What does it make? Beer.
What is it? a Company.
Voila. Redding Beer Company.
What is its origin story? Yup, you guessed it… Wife bought husband a “beer-making kit” for Christmas and husband brewed some stovetop beer. Son got involved, friends just loved the free beer they got, operation moved from kitchen to deck.
Brewed from a bunch of kits, took a brewing course up in Vermont, had a few bucks, decided to open a brewery. Man, this place is like, the template for starting a brewery. Father and son built the brewery and now brew the beer and operate the business. It’s all very cute.
You know what else is cute? Georgetown, Connecticut. Georgetown is, of course, one of our state’s fake towns, but Georgetown is a special fake town because it sprawls into not two, not three, but four real towns! It is located in the area where the towns of Wilton, Redding, Ridgefield, and Weston meet! Whoa!
This is a fairly high-rent district, so I’d imagine the little brewery is not the cheapest one to run. But It’s also in a little bit of a brewery desert, so perhaps the angle here is for the RBC to act as sort of Georgetown’s neighborhood bar? Because that would make sense. Checking the hours, it is open to 10PM on bigger nights, which is good for them. I hope.
I arrived to a nearly empty taproom and found it all very cozy and it smelled fantastic. This whole new world of scented candles and comfy couches at breweries is… rather nice. Here, there’s the so-called “pub side” and the “den side.” The pub side features a cramped little bar with a few stools and tables. The cramped bar allows for a more spacious table and chair arrangement, which is all very comfortable here.
The den side is even more comfortable, with cushy couches and relatively spacious table seating. If you get drunk here, you could be convinced that you’re in a thatch-roofed countryside pub on a one-lane winding lane in Ireland somewhere. Heck, they even call the restroom the loo here.
Though small, it works here. It just looks warm and inviting. Now all I ask is that the beer is decent and I’ll give this “just is” little brewery the CTMQ seal of tepid approval!
There were eight beers on tap during my visit. All of them fairly standard fare. To RBC’s credit, they gave five of the eight the moniker “The Usual Suspects.” Self awareness is good – but here’s the thing. In 2019, five “Usual Suspects” would unfortunately be, say, NEIPA, Lactose NEIPA, D/IPA, Lactose D/IPA, Pastry stout.” So RBC’s “Usual Suspects” are actually fairly unusual:
Wheat ale, Belgian triple, “east coast” IPA, NEDIPA, and, and… a Red ale! I was really hoping a Redding Beer Company would have a Red ale. Again, more self-awareness! These guys are alright.
The “Specials” on tap were a bitter, a Helles bock, and a Kentucky Common Ale. Chances are that you are not familiar with Kentucky Common, a once hugely popular pre-prohibition style made with cheap ingredients. It’s like a cream ale I guess and does not have anything at all to do with Kentucky’s more popular alcohol – bourbon.

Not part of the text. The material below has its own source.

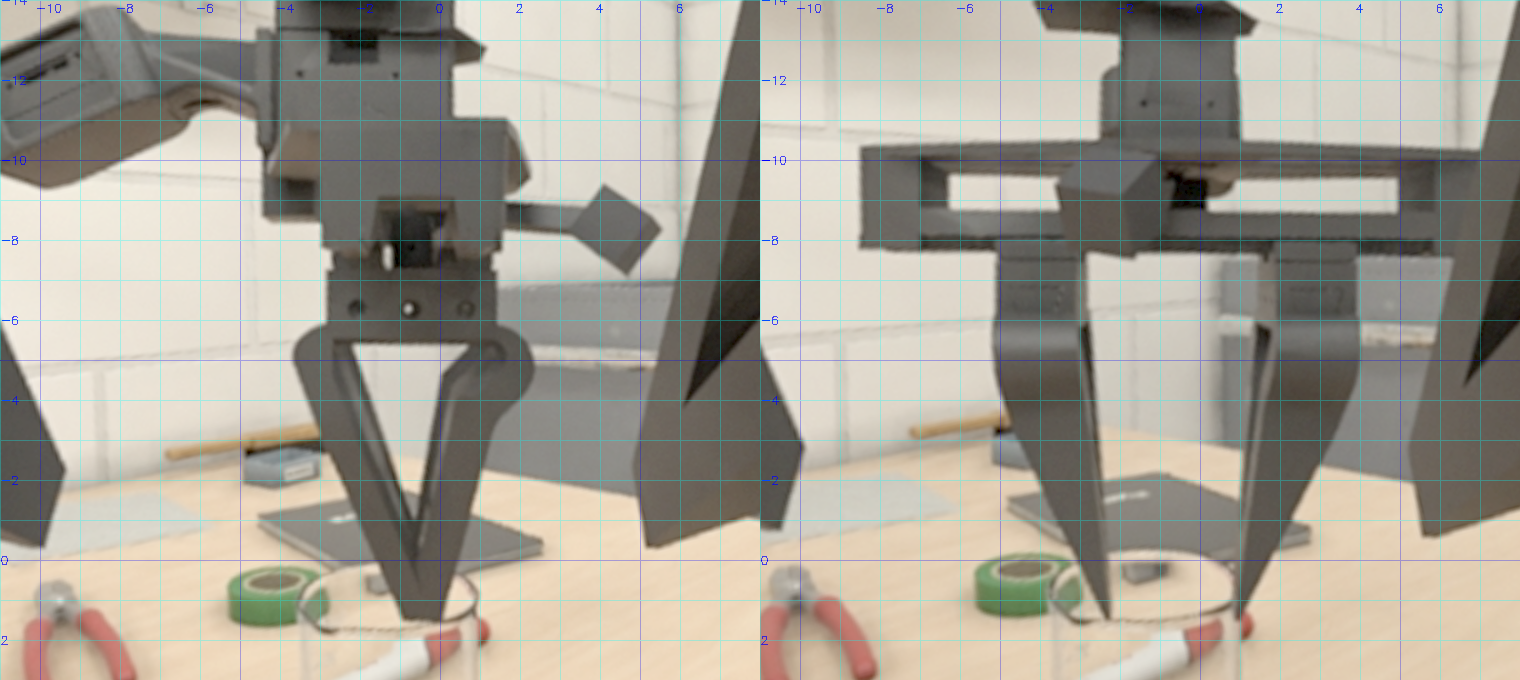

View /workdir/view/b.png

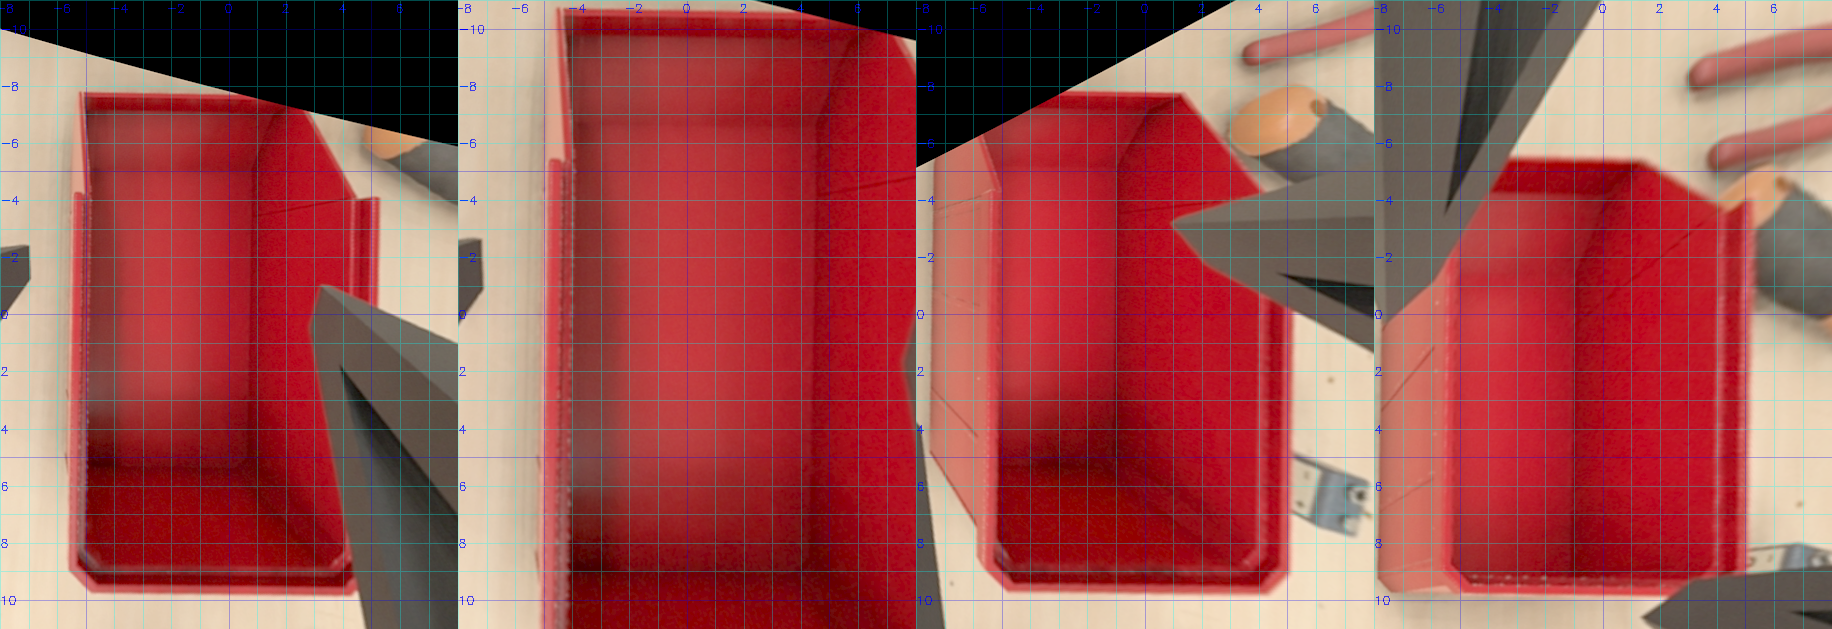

Okay, so those “specials” really aren’t all that special. But again, I don’t mind that at all. You know what I do mind? The epidemic that has plagued Connecticut’s breweries for all of the nine years I’ve been following them: The inability to spell/use the correct “palate.” Here’s how bad it is – even when a brewery uses the correct homophone, they can’t do it twice in a row, only one column inch apart!
What the heck, man, what the heck. I ordered an $8 flight of the East coast IPA, the “NEDIPA,” the Kentucky Common, and the Helles bock. Curious, I just looked at their beer history on untappd. Here, you can too – and I notice that they stick to traditional styles 95% of the time. Which, fine. I appreciate that. But it also sort of reeks of a guy who brewed with homebrew kits for a while and then took a course brewing traditional styles who opened a brewery.
Again, fine… they just better be good, y’know? Y’all know I like old school, so let’s see how they do.
East coast IPA. Bitter. Slightly piney. Resinous… Memories flooded back, but they weren’t fully formed. Love the idea here, but the beer needed more balance. Balance those strong bitter and floral notes a bit and you have a winner.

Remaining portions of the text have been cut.